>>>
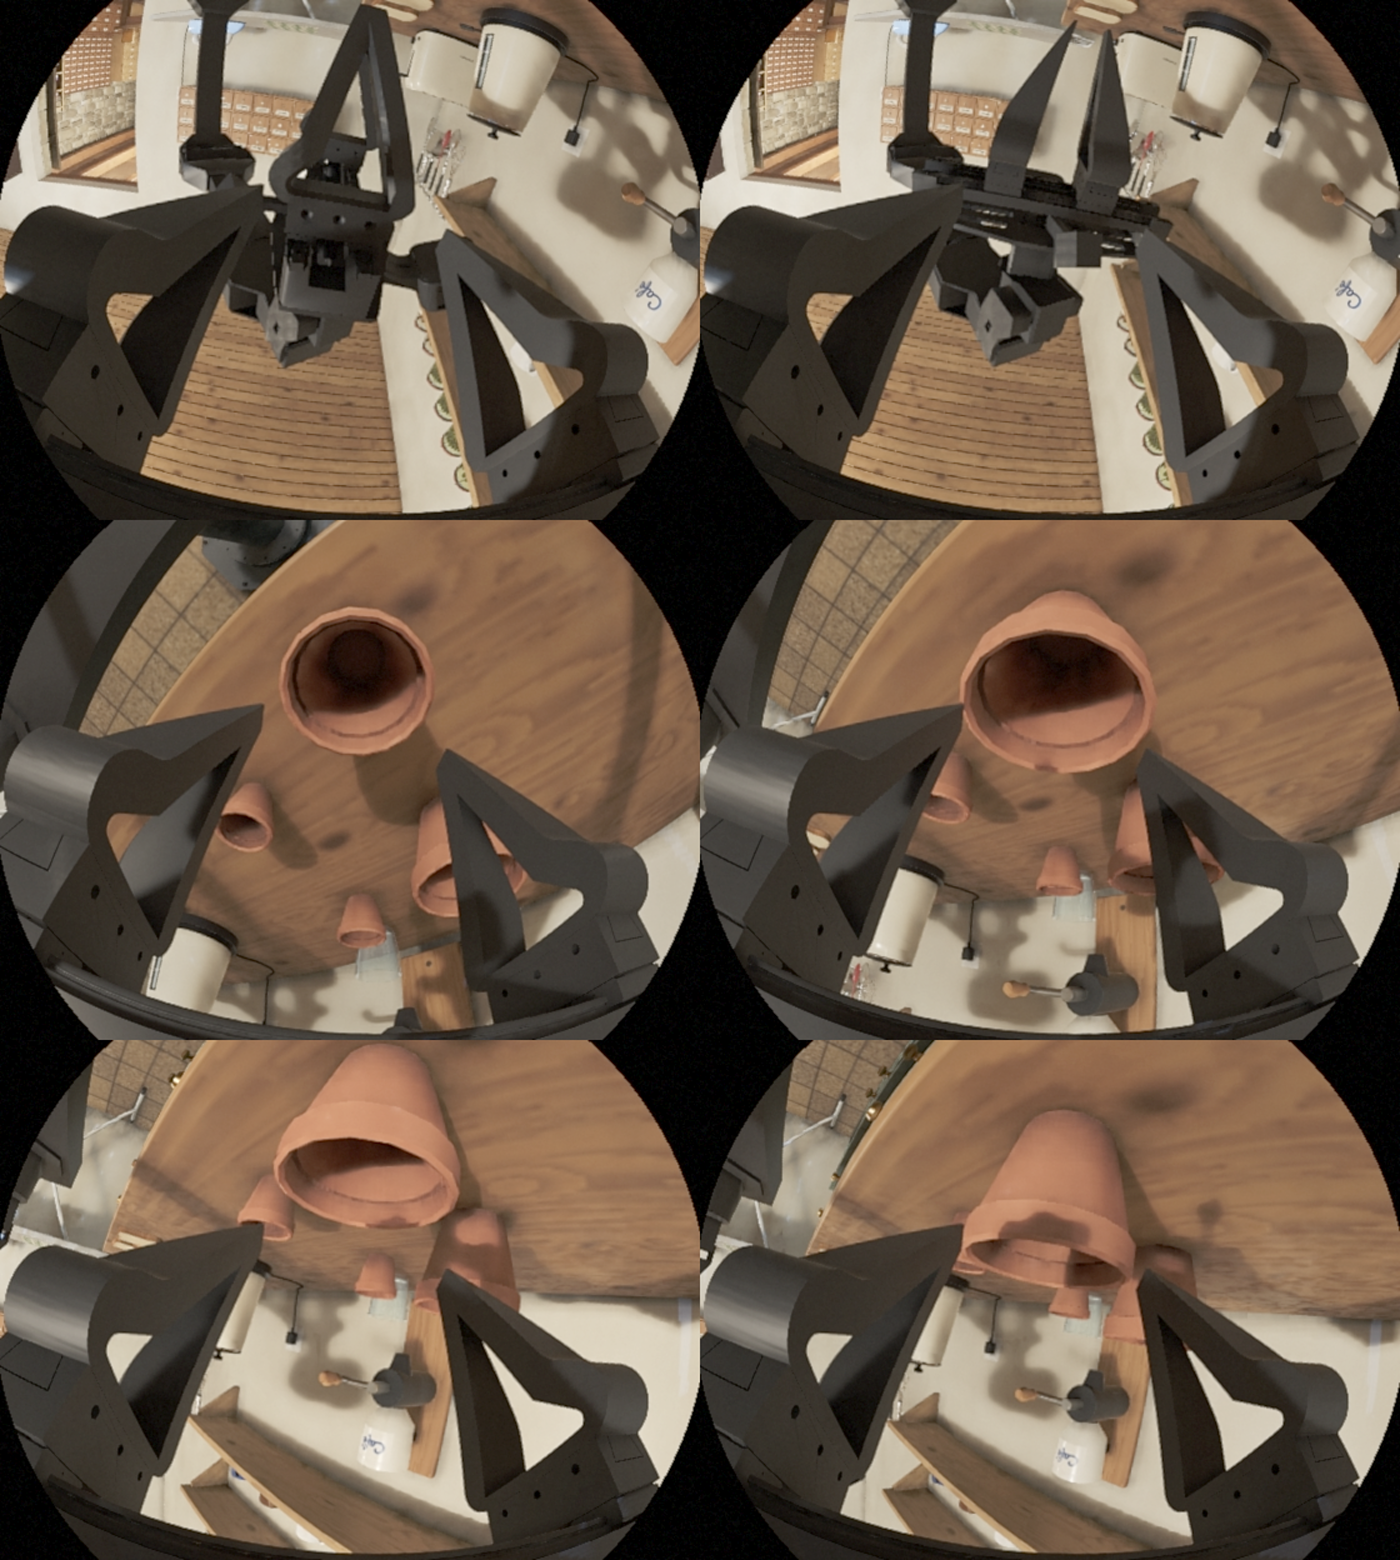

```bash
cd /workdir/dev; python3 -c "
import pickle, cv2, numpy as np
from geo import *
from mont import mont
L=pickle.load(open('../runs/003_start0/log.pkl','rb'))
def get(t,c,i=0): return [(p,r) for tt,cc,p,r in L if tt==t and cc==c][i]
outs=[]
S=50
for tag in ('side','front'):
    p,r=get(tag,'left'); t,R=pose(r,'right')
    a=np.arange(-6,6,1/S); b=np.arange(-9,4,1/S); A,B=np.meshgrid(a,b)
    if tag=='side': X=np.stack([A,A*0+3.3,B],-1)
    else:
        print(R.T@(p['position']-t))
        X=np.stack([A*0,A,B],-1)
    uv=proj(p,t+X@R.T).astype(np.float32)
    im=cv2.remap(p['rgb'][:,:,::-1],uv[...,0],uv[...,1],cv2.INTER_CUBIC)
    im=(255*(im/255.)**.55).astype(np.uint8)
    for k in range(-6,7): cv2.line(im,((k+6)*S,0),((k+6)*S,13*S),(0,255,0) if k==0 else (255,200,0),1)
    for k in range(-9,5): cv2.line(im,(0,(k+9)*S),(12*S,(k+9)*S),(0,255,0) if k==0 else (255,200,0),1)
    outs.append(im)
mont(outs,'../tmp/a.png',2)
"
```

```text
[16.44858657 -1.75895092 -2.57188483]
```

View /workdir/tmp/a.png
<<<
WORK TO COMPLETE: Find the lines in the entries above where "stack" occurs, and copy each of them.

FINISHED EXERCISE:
    if tag=='side': X=np.stack([A,A*0+3.3,B],-1)
        X=np.stack([A*0,A,B],-1)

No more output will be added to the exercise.